A Dynamic Platform for UK Housing Stock Decarbonisation
In this blog the authors outline the challenges we face decarbonising the UK housing stock and provide an insight into a new dynamic modelling platform (Energy Hub) that they are developing.
“How do we decarbonise our Carbon-hungry homes?”
The UK was the first country to enshrine in law its commitment to reduce greenhouse gas emissions, with the effect that the 2008 Climate Change Act commits the UK to reduce CO2 emissions by 80% with respect to 1990 levels by 2050. More recently, the UK has signed the Paris Climate Change Agreement, which goes further, committing the UK to be net zero-CO2 by 2050 and the 2008 Climate Change Act was amended in 2019 to reflect this.
A great deal of intellectual energy is now being expended to understand how we can achieve this incredibly ambitious target, without compromising economic growth. But one thing is already clear, the transformation of the UK’s housing stock will play a crucial role. This is because housing is responsible for over a quarter of the UK’s Carbon Dioxide emissions, around 80% of which is due to space heating and hot water use. Put simply, we need to develop strategies to decarbonise the heating of our houses and the hot water we use in them, both of which are almost entirely reliant on fossil-fuel based central heating systems.
Achieving this ambitious aim will require massive structural improvements across the board. It will require improvements to the thermal performance of the housing envelope, through lower wall, floor, roof and glazing U-Values and reduced infiltration heat losses through better draught stripping, or better yet through mechanical ventilation systems with heat recovery. It will also require a shift away from the now almost ubiquitous gas central heating and hot water systems to electrical systems, such as heat pumps.
Through a combination of renovation and new construction our housing stock has already undergone significant improvements since the 1973 oil crises, which paved the way to the first, and increasingly stringent ever since, regulations for the conservation of heat and power. These regulatory improvements were complemented with subsidies to encourage investments in the building envelope and in more efficient gas central heating systems. But interestingly, carbon emissions from housing have increased over the past thirty years. This is partly because there are simply more houses now than there were thirty years ago. But it is also, in fact mainly, because of changes in lifestyle. We heat our houses far more than we used to, so that the average indoor temperature has increased significantly, and we also use far more electrical appliances. These two factors, the so-called “rebound effect”, have more than compensated for the improvements to the thermal performance of our homes.
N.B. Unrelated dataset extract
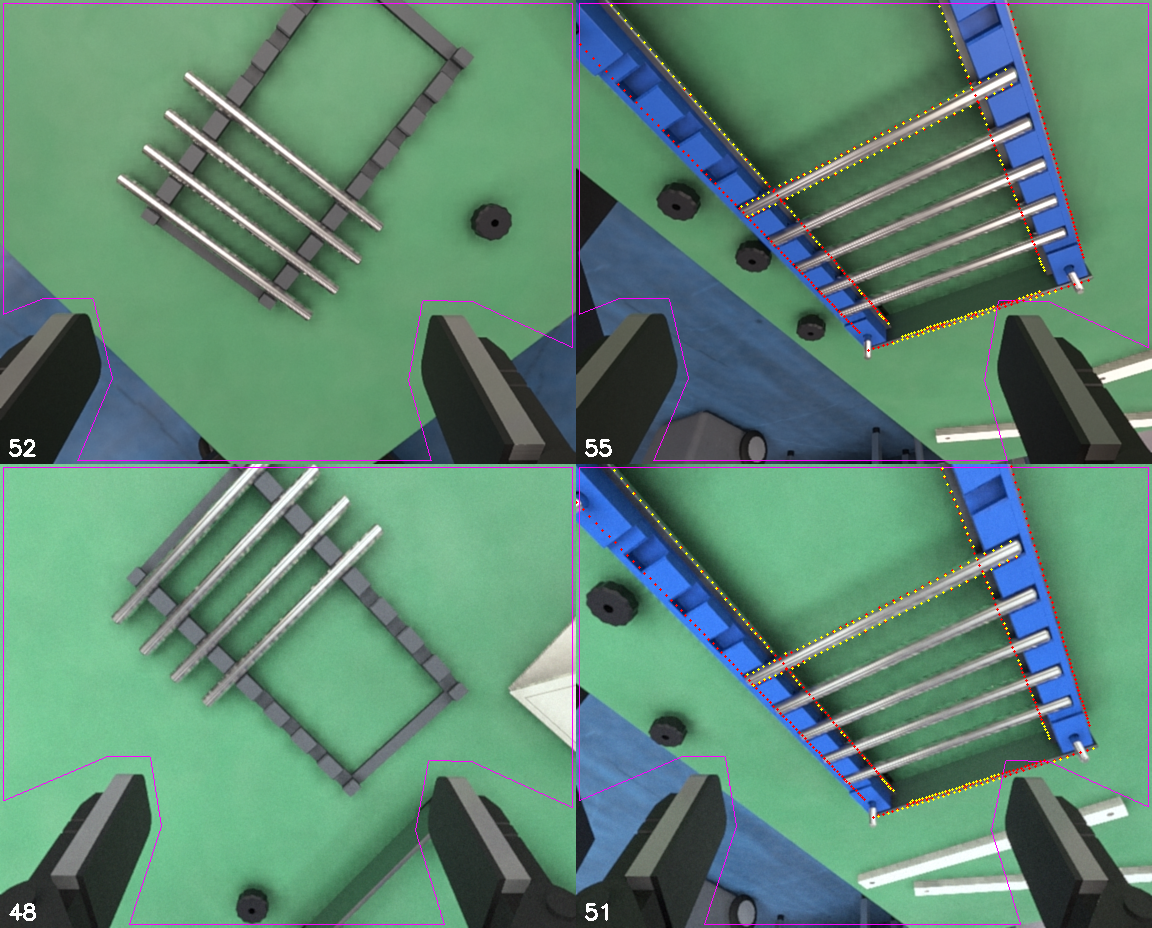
Furthermore, some recent policy interventions such as the Green Deal have failed to achieve the anticipated uptake of housing decarbonisation investments. Or else, in the case of the Feed-in Tariff, they have been too successful: leading to far more installations of photovoltaic (PV) panels, and associated subsidies, than were anticipated.
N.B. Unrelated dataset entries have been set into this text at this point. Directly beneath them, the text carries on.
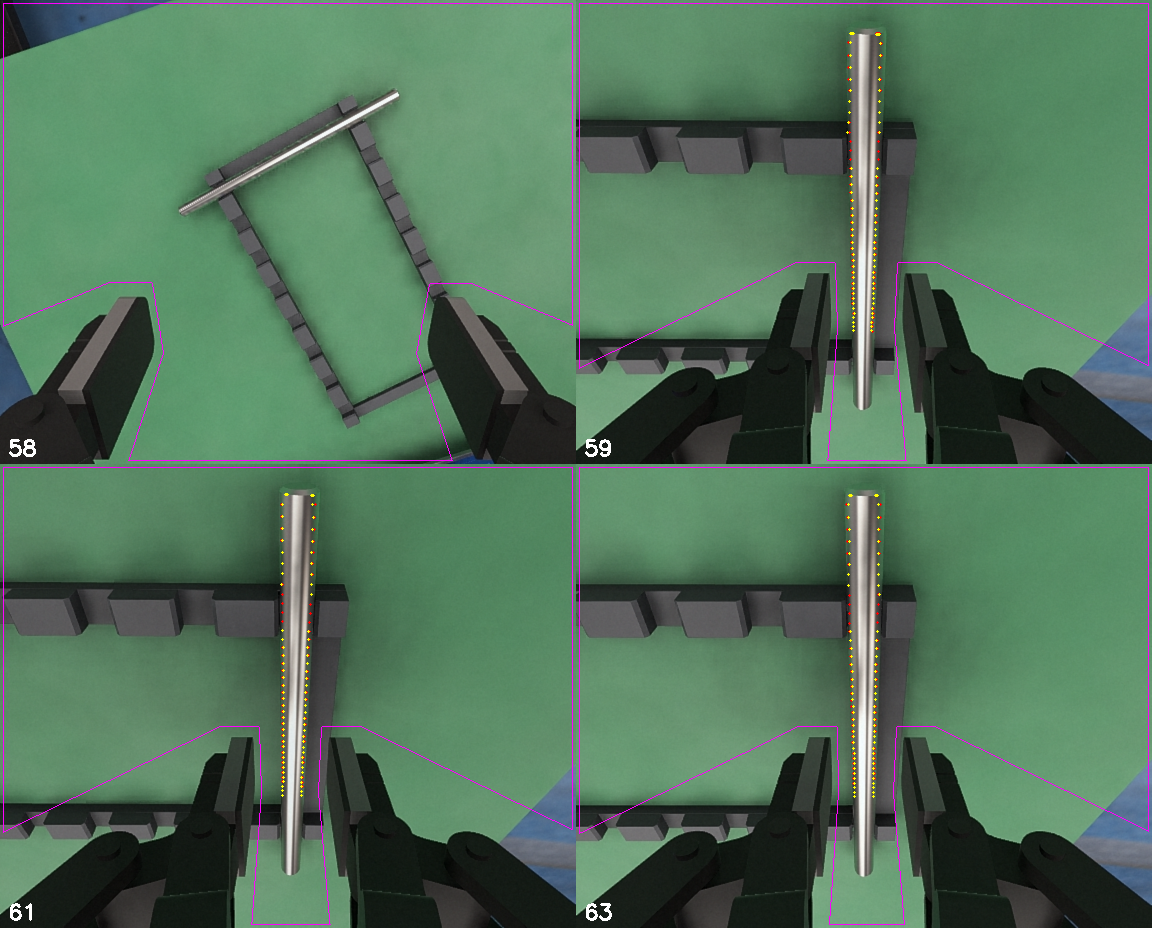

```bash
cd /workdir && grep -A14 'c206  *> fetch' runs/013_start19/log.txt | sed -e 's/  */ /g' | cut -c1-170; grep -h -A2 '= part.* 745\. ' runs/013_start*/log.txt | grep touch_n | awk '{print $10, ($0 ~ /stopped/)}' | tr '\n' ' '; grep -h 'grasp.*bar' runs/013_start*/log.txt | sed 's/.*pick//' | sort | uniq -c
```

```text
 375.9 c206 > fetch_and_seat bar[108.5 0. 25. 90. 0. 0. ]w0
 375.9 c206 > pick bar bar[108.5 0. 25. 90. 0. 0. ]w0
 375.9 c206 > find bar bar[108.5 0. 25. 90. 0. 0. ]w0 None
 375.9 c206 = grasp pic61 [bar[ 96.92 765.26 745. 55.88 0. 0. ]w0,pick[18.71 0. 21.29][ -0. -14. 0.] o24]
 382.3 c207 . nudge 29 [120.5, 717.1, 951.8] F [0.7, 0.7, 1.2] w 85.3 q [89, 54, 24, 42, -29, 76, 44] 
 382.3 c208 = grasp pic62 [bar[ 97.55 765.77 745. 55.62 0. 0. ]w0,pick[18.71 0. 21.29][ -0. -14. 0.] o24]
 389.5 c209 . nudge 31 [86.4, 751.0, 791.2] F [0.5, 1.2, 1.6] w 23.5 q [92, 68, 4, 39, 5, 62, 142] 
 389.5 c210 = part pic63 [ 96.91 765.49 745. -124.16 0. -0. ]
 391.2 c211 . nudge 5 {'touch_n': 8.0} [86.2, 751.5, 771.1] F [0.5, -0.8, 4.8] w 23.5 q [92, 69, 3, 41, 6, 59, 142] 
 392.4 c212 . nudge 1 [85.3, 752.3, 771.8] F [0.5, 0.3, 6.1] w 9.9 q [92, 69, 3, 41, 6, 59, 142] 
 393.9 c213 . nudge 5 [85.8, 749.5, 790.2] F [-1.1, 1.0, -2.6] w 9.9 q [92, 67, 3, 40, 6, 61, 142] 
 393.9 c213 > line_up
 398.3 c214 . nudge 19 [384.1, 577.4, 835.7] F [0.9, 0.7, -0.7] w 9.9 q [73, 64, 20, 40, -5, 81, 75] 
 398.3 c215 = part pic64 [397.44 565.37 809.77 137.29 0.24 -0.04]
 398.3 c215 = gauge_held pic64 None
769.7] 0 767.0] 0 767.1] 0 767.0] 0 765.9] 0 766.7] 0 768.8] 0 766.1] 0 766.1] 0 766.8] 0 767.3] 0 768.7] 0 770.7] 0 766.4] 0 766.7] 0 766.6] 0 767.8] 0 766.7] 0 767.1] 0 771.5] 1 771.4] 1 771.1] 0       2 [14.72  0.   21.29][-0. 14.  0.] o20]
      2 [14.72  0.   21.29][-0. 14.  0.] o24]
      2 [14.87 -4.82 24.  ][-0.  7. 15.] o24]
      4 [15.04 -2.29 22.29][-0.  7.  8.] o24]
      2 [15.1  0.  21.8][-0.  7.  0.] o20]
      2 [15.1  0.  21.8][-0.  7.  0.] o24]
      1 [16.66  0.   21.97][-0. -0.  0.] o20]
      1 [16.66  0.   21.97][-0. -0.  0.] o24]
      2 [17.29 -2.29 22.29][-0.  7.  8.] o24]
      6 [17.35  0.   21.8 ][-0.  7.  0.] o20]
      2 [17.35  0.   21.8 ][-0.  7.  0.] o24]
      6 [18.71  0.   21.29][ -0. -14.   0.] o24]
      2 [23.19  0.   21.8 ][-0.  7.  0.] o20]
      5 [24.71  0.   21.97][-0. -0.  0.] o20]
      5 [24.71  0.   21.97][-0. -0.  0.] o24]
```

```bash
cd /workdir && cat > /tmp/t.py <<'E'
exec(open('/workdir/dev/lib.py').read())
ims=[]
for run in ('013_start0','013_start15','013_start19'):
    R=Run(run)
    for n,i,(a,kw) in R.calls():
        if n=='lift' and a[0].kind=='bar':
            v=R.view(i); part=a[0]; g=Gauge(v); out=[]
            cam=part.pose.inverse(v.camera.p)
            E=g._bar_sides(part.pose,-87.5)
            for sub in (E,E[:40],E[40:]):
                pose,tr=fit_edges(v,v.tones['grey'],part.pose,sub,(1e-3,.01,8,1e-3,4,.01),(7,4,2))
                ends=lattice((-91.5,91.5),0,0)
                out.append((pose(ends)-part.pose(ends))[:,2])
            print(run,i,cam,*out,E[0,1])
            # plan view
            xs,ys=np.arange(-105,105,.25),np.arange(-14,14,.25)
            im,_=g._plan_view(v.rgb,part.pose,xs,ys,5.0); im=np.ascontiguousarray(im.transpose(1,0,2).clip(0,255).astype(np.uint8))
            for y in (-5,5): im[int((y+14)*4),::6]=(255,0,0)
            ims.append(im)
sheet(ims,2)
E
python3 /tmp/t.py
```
So, the situation is complicated. We need to understand how we can reduce energy demand in the first place, mainly through conserving heat, and how we can substitute heating and hot water systems with more energy efficient (electric) alternatives. But this of course, only makes sense if the technologies we use for generating electricity, whether these are centralised or distributed (as with PV panels), are also decarbonised. We also, and this is the most complicated part, need to anticipate lifestyle, and even demographic, changes; and the likely uptake of policy measures that are designed to stimulate the much-needed transformation of our housing stock’s Carbon intensity.
Providing these insights to improve the evidence base for, and ultimately the success of, future housing stock decarbonisation policy measures will require comprehensive models.
The UK has a long and proud history of developing energy models of the its housing stock. Indeed some 29 such models have been developed since the 1973 oil crisis. But these are simplified models that do not support a faithful representation of the lifestyle factors mentioned earlier and the corresponding implications for health and comfort. To address this, a team at Sheffield School of Architecture has developed a new dynamic housing stock energy modelling platform, called the Housing Energy Hub (or “EnHub” for short). This is a modular open-source platform that simulates the dynamic performance of the UK housing stock, through the representation of archetypes, representing the distribution of housing shape, size, tenure, age, systems and location. EnHub does this through the use of standard, regularly updated datasets, so that its simulations can in turn be updated as new datasets are published.
In its present form, EnHub enables us to test the effects on future carbon emissions of scenarios regarding changes to housing fabric and systems and household lifestyle factors. But work is currently underway to augment this largely physical modelling capability with new social models to predict the likely impacts of future policy measures; complementing our representation of housing archetypes with household archetypes and the behaviours of these household members. This will provide a powerful resource to support the government as it ramps up its plans to achieve our zero Carbon future!
This social simulation extension to EnHub also has the potential to anticipate the likelihood that viral diseases like Covid-19 would be transmitted within and between households, and to evaluate measures to mitigate this risk.
Views expressed by authors may not represent the views of CaCHE.